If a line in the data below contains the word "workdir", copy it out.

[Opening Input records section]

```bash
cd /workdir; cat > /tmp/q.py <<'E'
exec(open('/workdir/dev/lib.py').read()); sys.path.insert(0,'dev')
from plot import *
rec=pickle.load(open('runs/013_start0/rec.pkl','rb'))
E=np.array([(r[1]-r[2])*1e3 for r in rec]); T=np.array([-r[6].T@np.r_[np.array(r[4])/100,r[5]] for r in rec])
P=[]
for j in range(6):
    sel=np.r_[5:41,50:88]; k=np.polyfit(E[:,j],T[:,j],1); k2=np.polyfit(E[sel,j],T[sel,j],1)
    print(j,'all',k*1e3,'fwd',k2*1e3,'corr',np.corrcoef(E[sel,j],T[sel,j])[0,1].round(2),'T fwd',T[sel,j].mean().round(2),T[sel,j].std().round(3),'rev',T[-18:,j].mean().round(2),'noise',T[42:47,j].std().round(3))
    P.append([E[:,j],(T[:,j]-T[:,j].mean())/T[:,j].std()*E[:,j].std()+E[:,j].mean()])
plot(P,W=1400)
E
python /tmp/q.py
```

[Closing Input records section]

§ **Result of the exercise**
cd /workdir; cat > /tmp/q.py <<'E'
exec(open('/workdir/dev/lib.py').read()); sys.path.insert(0,'dev')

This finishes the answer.